An Post respond to union report claiming a €17m hole in finances

Postmaster Tony Wall (left) and Irish Postmasters’ Union General Secretary Ned O’Hara (right) back the recommendations of the report that Government introduce a PSO levy to maintain the Post Office Network. Picture: Conor Healy / Picture it Photography
An Post has responded to a report from the Irish Postmasters Union, claiming the network will collapse unless the State acts quickly.
The report, which was published by Grant Thornton and commissioned by the union has recommended an annual Public Service Obligation (PSO) of €17m for the post office network. It states that urgent government investment is needed, as it provides "a multi-fold economic and social return to communities, far in excess of the PSO requirement."
The report warns that action is needed as soon as possible as the network "faces significant levels of unrestrained closures by the end of 2021".
"Many local Post Offices, large and small, urban and rural, will likely be forced to close if the financial conditions under which they operate do not change in the short-term," it said.
The report forecasts average losses of €19,181, which it says will impact all post offices in the country.
Grant Thornton has recommended that the Government implement the Public Service Obligation model, which would raise €17m to compensate for the projected shortfall from 2021 onwards.
This model is already in place in the UK, France, Spain, Belgium, Italy, Finland and Poland. It would see services traditionally delivered by the network to be delivered by an 'online first' approach and a reduction in mails business.
The review stressed the importance of the Post Office network, describing it as a "highly valuable national asset which contributes far more to the economy than the cost of the PSO."
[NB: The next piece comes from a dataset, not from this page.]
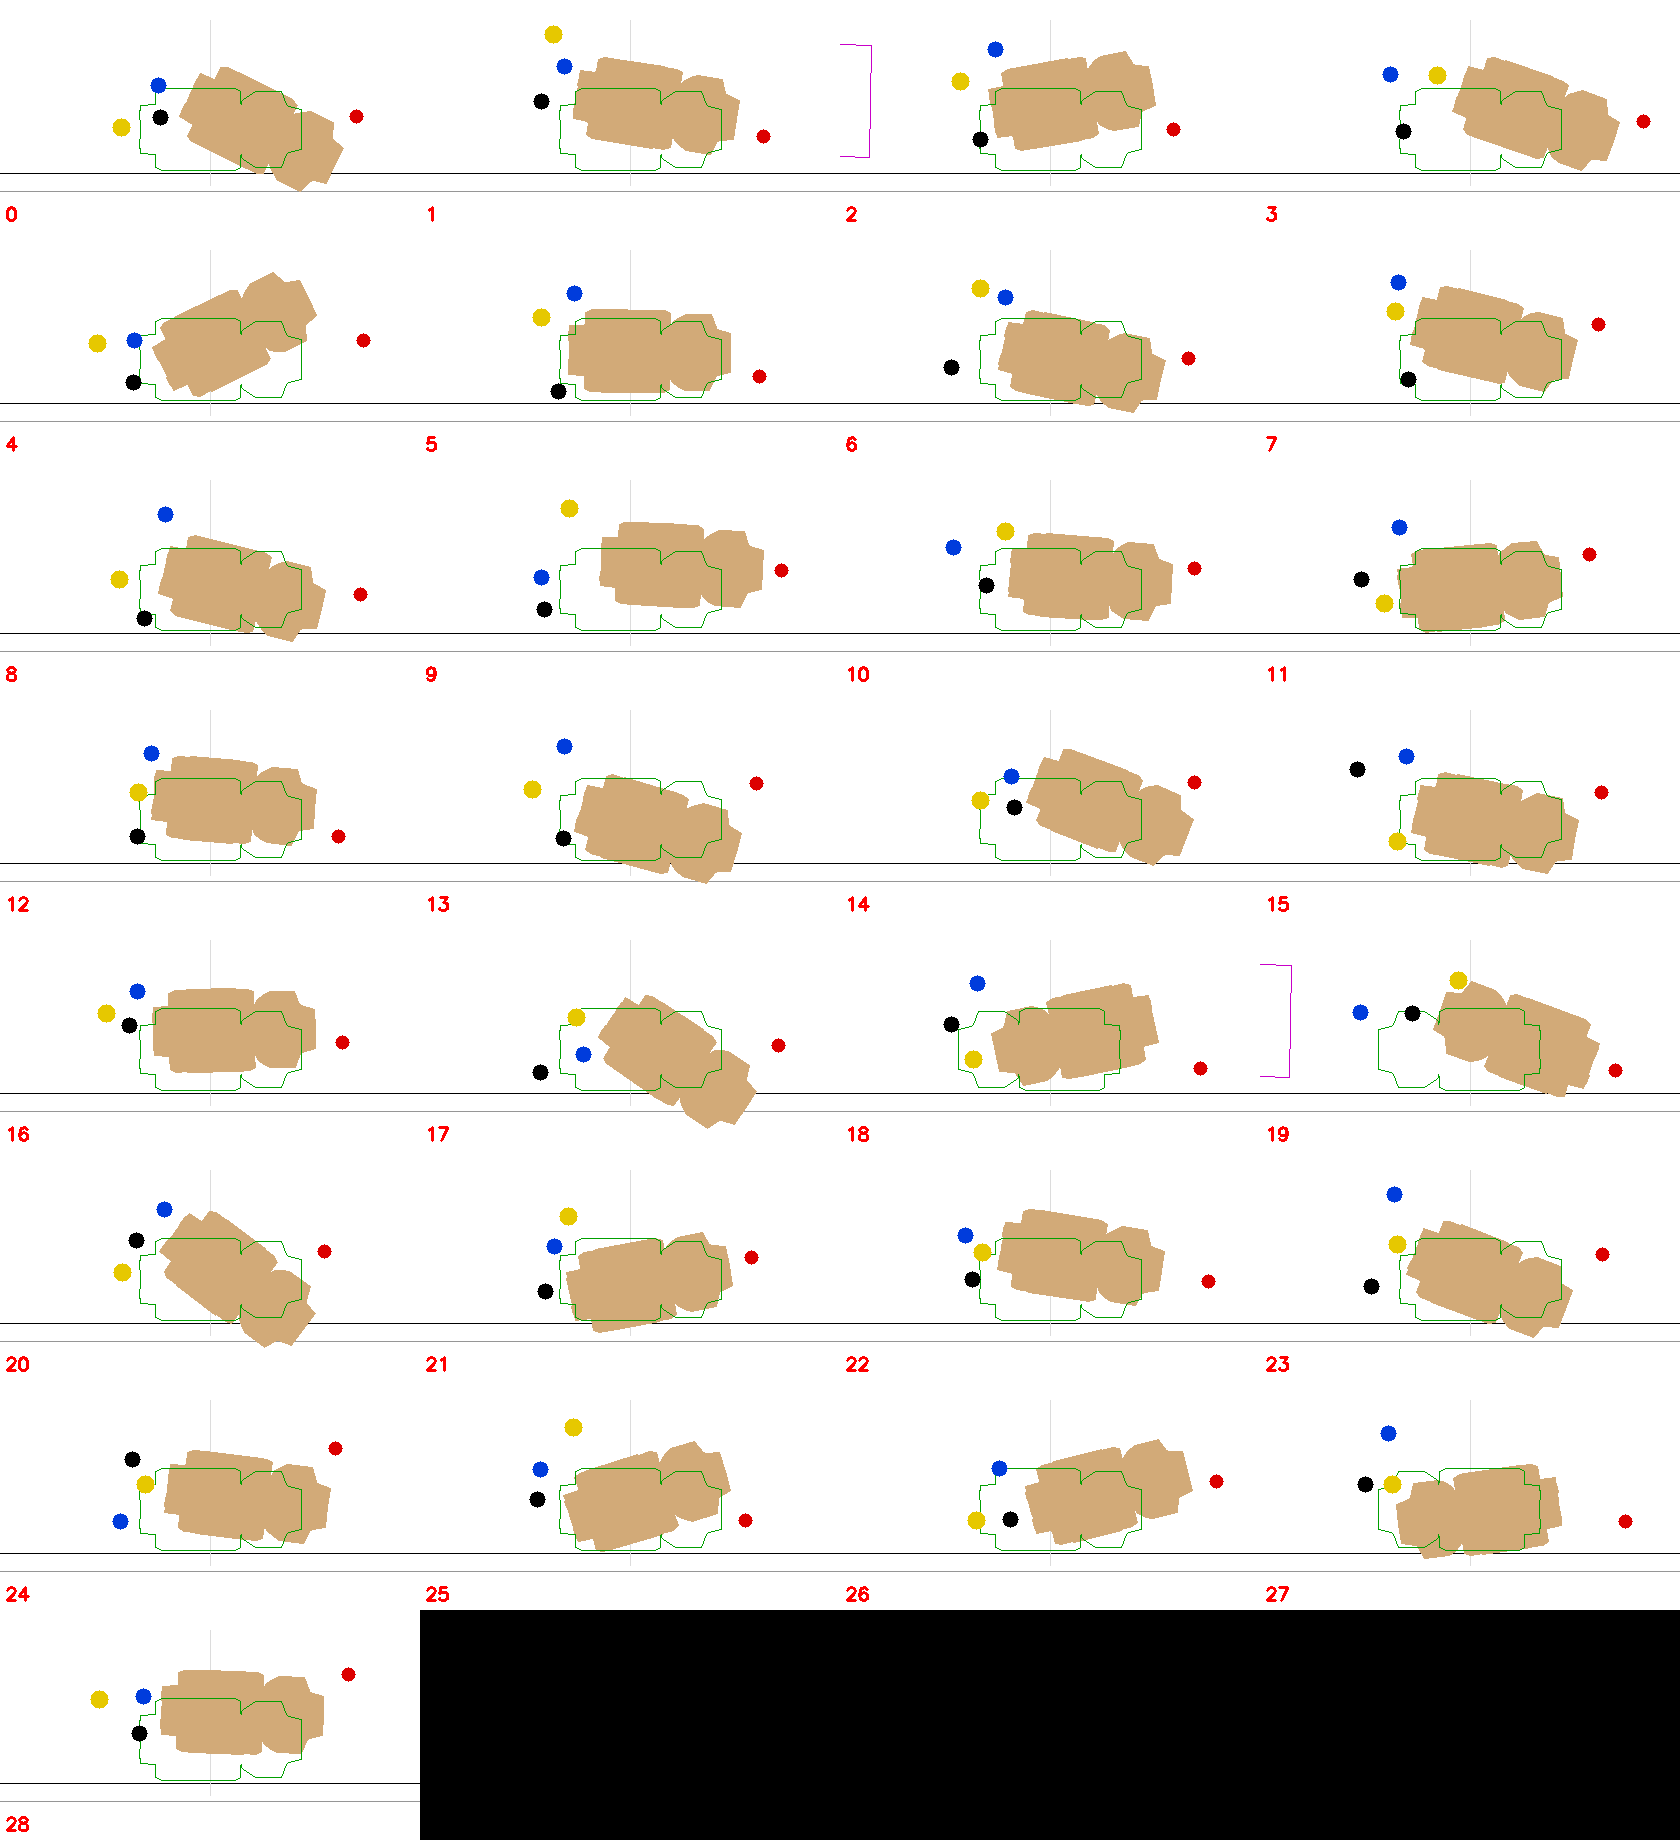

Almost 30% of the population use the Post Office every week, including the distribution of €4.6 billion of social welfare related cash. It provides spin-off support to other local businesses as well as providing services for people who are financially or socially excluded.
Though it is difficult to measure the social value of the service, the British model of calculating social contribution finds the Irish Post Office Network worth €334-€776 million annually.
The Covid-19 pandemic has also created difficulties for the company, with a 25% reduction in transactions in August 2020 compared to the same period last year.
President of the IPU Sean Martin said no further review is needed. "We do not have time to delay and do not need further evidence. The level of closures next year is potentially so significant as to mean a collapse of the Irish Post Office Network as we know it.”
In a statement in response, An Post said that the Post Office network and the delivery network are "performing very well" through the Covid-19 pandemic.
The group acknowledged the higher level of footfall in post offices due to the double social welfare payment schedules during the crisis and said they are working with Government to restore these.
They wrote that any subsidies for independent postmasters are an issue between the Government and the postmasters.
An Post say that while the pandemic will cost "a significant amount", the company's "strong balance sheet" will fund the network.